W roku 2025 odbędzie się osiemdziesiąta rocznica wyzwolenia spod hitlerowskiej okupacji Oświęcimia przez Armię Czerwoną. Czyli dnia, kiedy okazało się, iż wieści o obozie zagłady Auschwitz-Birkenau, przynoszone na Zachód przez bohaterskich kurierów, były stuprocentowo prawdziwe (zachodni Alianci nie tyle uznawali je za kłamstwo, ile nie potrafili w nie uwierzyć, tak bardzo były one przerażające).
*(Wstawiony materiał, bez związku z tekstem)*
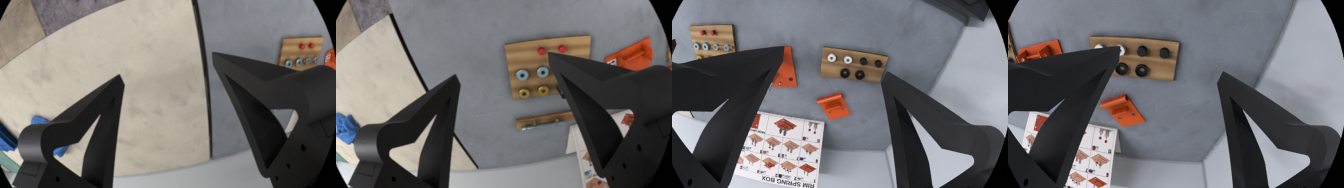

W tej fabryce śmierci ginęli ludzie różnej narodowości, jednakże głównymi jej ofiarami byli Żydzi, nie tylko z Polski, ale też wszystkich innych państwo okupowanych przez III Rzeszę.

Wypadałoby zatem, aby na osiemdziesiątą rocznicę wyzwolenia obozu do Polski przybył premier Izraela. Już jednak wiadomo, że nie przybędzie, ponieważ ciąży na nim nakaz aresztowania wydany przez Międzynarodowy Trybunał Karny. Binjamin Netanjahu jest, jak wiemy, oskarżony o zbrodnie przeciwko ludzkości, popełnione w Palestynie, konkretnie w Strefie Gazy, po 7 października 2023 roku. Wielokrotnie pisałem, że on sam, jego partia o nazwie Likud i IDF starają się do doprowadzić do zagłady Palestyńczyków, powtarzając hitlerowskie metody. A Polska, jako państwo-strona Traktatów Rzymskich, ma obowiązek aresztować człowieka, na którym nakaz aresztowania wydany przez MTK ciąży.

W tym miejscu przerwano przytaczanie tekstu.